Les conséquences sur les marchés financiers sont évidemment dépendantes de l’évolution du conflit, et de ce fait nous devons nous baser sur des hypothèses. Nous allons supposer que la situation restera très tendue, et l’équilibre fragile entre la Russie et l’OTAN, au moins pour l’instant. Pour le moment, nous excluons une crise énergétique majeure à long terme en Europe.

Nous devons aussi prendre en compte ce que l’histoire nous apprend. Il y a eu plusieurs événements géopolitiques par le passé qui nous ont apportés des informations précieuses sur la manière de procéder dans un tel environnement. En termes de « market timing », les preuves empiriques montrent que les invasions militaires constituent presque toujours pour les actions des opportunités d’achat, plutôt que de vente. Cette observation pourrait être moins valide dans le cas d’un conflit conduisant a des prix de l’énergie plus élevés.
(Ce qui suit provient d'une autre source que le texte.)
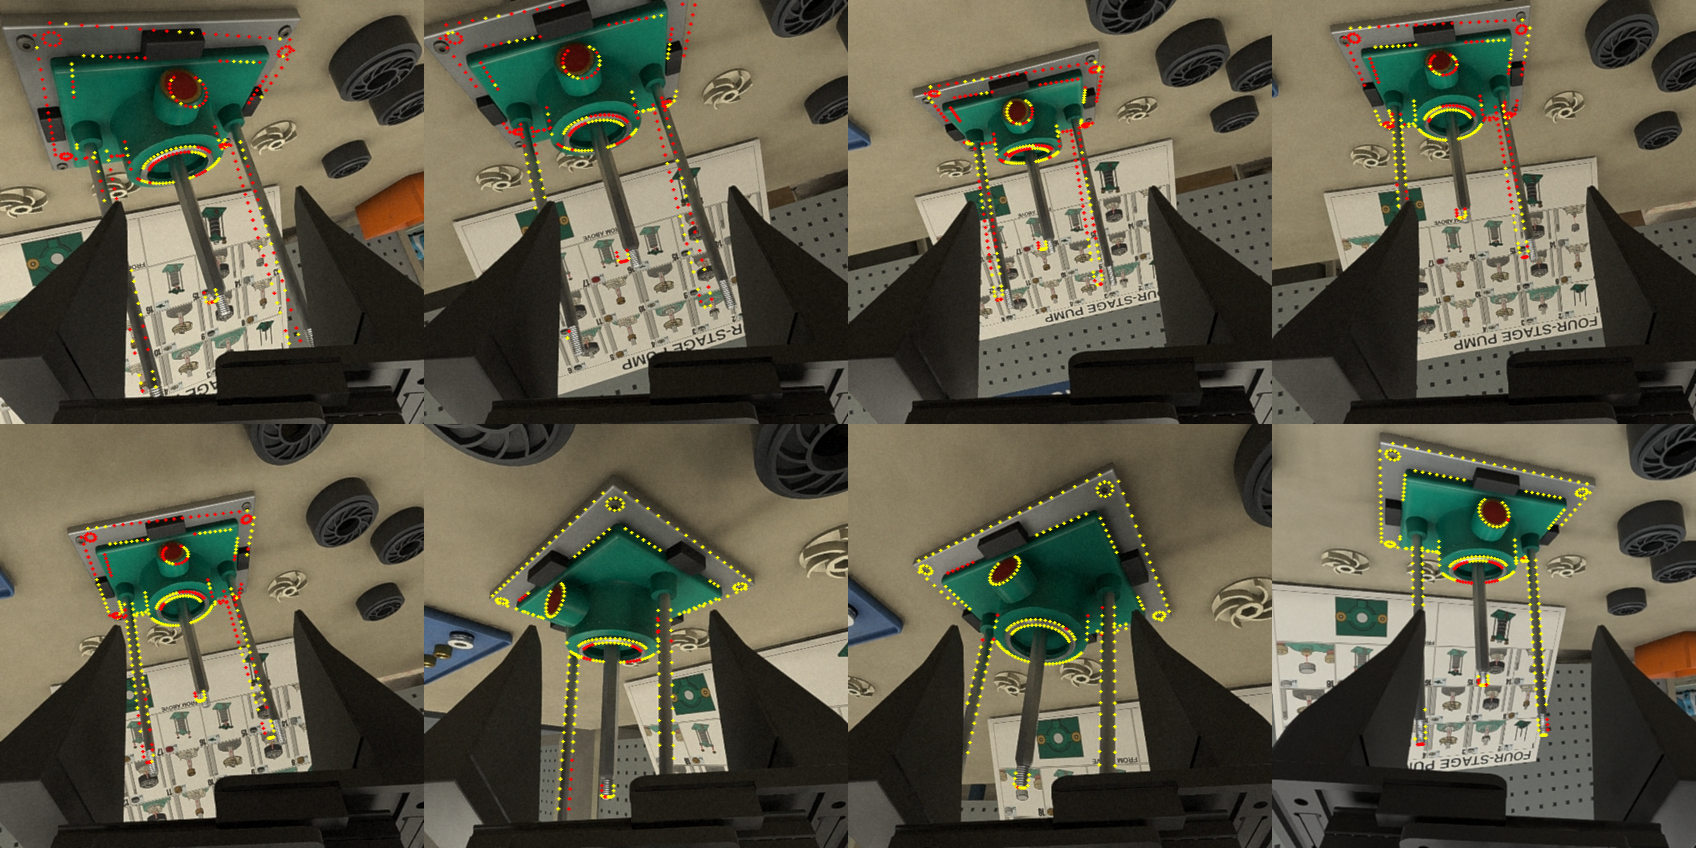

En prenant en considération toutes les préoccupations énumérées précédemment, une réduction massive du risque semble inopportune. Les marchés des actions vont probablement traverser une période de volatilité majeure. Une inversion brutale de la tendance, haussière ou baissière, pourrait se produire dans les jours qui suivent, rendant les décisions d’investissement difficiles.

Ceci ne devrait pas être interprété comme une vision très positive des actifs à risque sur le moyen terme. L’inflation est toujours sur une tendance haussière, poussant les banques centrales à adopter des politiques plus restrictives. Nous pensons qu’il est possible que la croissance déçoive à moyen terme. Toutefois, dans un contexte de prix élevés des matières premières, nous avons une vision positive a court terme sur les actions du secteur des matières premières et de l’énergie et maintenons notre positionnement à l’aplatissement des courbes dans nos portefeuilles.